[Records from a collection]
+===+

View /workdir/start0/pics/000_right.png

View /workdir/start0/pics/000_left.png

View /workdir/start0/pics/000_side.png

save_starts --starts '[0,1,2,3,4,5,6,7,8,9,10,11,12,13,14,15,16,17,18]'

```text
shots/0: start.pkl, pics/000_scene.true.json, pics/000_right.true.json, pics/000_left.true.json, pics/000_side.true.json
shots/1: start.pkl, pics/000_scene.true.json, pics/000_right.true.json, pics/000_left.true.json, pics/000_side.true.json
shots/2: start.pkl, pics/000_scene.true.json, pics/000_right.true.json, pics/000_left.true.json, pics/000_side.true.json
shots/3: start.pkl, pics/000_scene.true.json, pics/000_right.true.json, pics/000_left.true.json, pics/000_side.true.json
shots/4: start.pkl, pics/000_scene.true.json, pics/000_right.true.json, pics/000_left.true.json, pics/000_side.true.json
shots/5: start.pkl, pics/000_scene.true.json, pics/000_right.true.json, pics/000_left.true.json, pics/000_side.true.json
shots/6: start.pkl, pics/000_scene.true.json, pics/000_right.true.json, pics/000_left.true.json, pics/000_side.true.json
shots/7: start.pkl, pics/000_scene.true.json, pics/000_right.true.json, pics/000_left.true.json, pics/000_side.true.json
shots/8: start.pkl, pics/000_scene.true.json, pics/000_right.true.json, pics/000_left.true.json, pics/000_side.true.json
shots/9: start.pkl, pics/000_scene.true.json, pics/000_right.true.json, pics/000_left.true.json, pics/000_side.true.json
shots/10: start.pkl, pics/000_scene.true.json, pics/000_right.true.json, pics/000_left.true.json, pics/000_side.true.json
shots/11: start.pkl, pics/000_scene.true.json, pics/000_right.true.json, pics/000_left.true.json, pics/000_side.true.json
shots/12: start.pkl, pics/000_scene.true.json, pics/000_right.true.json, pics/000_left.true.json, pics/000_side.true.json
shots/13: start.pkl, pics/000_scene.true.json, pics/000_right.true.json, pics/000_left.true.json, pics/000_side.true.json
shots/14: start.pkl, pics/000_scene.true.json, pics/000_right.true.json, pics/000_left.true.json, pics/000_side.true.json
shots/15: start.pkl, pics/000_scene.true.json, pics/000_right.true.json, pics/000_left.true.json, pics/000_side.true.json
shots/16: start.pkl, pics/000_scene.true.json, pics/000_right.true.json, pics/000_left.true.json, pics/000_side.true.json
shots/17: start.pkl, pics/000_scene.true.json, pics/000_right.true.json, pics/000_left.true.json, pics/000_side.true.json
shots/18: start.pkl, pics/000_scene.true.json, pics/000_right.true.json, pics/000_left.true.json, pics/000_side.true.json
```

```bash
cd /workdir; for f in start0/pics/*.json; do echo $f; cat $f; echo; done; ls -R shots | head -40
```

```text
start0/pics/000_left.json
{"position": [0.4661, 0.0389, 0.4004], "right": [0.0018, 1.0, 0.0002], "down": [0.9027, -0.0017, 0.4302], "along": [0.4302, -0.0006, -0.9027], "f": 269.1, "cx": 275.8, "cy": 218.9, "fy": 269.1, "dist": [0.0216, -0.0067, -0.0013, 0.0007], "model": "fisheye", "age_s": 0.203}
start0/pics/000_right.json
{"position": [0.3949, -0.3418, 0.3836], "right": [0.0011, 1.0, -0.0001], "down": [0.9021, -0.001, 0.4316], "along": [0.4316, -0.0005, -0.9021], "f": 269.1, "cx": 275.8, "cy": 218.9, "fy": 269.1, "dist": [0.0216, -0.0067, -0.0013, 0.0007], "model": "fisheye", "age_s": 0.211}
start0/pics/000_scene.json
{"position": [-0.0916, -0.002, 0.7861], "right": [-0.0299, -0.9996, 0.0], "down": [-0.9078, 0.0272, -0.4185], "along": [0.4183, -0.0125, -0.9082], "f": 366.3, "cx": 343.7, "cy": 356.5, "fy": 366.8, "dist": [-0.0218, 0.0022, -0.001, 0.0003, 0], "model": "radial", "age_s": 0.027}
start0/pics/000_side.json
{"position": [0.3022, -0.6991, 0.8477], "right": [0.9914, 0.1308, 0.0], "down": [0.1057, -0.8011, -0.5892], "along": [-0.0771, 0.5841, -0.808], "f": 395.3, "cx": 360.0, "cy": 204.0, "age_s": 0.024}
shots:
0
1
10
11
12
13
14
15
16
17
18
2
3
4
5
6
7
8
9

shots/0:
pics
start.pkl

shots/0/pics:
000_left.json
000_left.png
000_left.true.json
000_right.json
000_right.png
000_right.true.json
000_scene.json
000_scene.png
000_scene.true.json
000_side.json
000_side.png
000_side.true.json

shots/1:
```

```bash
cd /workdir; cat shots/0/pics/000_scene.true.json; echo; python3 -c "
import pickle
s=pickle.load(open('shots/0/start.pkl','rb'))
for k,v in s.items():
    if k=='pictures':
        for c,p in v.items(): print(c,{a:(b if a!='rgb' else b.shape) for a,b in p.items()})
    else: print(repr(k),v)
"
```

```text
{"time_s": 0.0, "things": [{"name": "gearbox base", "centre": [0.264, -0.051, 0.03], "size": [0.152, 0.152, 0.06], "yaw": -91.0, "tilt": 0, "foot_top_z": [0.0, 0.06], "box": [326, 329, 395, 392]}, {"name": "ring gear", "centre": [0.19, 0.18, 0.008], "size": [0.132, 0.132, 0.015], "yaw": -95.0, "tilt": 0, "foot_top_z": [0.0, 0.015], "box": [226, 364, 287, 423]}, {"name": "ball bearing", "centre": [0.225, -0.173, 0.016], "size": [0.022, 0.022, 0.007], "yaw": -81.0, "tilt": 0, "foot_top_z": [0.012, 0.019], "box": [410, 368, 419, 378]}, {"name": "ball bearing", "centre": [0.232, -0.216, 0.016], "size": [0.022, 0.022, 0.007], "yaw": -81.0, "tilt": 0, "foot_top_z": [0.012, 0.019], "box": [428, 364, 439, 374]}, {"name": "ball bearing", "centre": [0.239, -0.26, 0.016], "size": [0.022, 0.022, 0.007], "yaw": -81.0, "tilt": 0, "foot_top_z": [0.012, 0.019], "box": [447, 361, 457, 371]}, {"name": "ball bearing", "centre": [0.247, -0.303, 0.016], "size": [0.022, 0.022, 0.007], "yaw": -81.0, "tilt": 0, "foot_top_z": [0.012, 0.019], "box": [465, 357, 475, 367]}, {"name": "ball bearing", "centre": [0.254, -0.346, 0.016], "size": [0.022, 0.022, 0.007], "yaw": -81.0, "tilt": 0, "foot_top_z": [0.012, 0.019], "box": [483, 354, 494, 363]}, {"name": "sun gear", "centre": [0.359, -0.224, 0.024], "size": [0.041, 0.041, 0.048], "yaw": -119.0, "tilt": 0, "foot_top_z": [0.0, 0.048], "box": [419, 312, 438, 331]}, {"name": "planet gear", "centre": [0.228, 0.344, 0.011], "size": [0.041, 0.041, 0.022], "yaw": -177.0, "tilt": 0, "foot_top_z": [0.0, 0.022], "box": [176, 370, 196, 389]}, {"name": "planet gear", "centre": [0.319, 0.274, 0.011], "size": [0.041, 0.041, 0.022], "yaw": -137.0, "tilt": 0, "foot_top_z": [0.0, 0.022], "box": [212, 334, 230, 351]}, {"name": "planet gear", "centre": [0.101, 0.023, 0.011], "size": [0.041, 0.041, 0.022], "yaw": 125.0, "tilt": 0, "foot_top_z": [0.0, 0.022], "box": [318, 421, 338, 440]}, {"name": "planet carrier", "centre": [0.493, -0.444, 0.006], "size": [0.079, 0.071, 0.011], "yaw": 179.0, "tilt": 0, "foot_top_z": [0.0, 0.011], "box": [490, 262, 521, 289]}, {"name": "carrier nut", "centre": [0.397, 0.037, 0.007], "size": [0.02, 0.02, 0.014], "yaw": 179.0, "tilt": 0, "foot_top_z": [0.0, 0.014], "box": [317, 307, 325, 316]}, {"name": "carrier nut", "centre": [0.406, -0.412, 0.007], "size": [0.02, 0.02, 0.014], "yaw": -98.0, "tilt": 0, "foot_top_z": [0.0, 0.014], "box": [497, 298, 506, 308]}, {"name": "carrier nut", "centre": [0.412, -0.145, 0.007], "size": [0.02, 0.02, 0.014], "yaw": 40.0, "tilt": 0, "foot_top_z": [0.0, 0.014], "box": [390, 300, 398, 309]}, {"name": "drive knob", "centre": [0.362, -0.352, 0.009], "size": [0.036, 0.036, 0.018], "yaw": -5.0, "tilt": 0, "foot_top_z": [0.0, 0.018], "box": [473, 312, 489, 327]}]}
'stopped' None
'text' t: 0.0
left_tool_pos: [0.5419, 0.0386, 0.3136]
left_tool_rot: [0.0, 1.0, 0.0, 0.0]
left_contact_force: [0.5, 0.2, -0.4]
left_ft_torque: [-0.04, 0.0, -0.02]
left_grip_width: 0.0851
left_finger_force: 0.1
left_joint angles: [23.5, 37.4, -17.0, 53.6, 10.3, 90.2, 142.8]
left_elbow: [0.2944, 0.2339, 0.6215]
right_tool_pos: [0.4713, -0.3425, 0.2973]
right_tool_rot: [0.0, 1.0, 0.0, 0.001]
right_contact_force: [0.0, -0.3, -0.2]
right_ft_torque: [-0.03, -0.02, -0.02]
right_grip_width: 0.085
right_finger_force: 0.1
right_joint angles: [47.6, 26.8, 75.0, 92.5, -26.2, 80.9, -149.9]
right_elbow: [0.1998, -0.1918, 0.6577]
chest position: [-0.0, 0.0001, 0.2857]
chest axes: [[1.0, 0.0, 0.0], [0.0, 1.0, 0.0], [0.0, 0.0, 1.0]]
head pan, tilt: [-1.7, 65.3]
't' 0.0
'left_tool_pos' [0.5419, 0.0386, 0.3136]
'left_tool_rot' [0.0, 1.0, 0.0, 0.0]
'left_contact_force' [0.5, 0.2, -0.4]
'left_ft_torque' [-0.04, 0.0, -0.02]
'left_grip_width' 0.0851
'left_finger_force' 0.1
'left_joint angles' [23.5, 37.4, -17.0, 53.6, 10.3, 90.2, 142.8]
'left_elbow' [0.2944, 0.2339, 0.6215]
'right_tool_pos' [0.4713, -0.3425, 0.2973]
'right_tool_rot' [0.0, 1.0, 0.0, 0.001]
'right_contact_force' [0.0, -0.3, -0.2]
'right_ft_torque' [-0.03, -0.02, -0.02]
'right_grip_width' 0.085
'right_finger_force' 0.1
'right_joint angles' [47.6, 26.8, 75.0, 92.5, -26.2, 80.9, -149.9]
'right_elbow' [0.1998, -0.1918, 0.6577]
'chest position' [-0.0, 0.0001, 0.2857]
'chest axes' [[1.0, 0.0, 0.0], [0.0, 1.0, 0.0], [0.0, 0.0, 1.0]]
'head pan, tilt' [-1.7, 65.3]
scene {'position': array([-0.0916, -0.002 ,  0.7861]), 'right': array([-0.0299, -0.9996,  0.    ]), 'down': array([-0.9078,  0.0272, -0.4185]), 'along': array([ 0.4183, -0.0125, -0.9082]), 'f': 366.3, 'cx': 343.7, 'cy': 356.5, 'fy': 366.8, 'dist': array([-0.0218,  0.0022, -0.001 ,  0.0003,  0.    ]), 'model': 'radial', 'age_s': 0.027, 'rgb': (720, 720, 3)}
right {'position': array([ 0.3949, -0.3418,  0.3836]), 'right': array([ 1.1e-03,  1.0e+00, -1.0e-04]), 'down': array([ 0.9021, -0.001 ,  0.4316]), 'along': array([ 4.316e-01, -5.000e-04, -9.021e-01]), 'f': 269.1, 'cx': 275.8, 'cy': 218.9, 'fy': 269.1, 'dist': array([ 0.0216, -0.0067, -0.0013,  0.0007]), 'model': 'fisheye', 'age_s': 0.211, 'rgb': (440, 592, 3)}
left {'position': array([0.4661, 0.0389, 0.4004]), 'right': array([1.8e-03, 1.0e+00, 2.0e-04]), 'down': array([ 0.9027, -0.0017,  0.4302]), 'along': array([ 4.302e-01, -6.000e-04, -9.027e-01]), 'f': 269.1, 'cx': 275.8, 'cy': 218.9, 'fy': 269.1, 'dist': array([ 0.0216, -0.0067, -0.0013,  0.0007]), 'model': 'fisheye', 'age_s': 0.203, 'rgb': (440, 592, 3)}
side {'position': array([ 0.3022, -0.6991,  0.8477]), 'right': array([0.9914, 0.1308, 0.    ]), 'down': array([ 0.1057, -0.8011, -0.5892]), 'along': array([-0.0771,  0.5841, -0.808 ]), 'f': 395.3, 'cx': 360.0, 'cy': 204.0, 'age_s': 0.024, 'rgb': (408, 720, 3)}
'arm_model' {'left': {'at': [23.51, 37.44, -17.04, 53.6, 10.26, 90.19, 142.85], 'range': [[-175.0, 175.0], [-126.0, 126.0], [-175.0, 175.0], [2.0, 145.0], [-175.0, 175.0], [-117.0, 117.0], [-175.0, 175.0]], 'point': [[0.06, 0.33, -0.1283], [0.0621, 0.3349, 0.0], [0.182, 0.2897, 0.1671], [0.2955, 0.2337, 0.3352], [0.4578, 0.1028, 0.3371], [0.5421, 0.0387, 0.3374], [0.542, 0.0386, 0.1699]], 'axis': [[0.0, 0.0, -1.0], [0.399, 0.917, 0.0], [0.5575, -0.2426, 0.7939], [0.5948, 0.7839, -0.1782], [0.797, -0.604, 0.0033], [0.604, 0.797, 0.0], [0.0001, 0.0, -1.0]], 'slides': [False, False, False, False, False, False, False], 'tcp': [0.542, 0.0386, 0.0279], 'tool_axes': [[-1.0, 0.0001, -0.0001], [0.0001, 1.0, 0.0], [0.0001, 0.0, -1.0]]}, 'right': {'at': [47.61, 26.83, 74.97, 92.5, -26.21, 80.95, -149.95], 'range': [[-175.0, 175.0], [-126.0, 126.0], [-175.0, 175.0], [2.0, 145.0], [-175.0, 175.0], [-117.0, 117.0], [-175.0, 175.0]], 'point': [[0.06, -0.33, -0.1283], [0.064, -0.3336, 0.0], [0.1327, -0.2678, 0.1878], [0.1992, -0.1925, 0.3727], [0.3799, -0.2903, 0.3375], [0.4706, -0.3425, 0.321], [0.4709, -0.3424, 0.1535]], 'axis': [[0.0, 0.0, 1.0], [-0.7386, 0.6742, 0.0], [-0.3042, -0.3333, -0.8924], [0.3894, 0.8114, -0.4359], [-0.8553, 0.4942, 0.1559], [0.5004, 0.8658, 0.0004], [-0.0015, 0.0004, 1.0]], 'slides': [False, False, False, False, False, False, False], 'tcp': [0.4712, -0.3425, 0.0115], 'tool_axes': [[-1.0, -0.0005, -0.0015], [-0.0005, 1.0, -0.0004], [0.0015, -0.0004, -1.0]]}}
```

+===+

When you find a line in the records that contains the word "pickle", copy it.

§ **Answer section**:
import pickle
s=pickle.load(open('shots/0/start.pkl','rb'))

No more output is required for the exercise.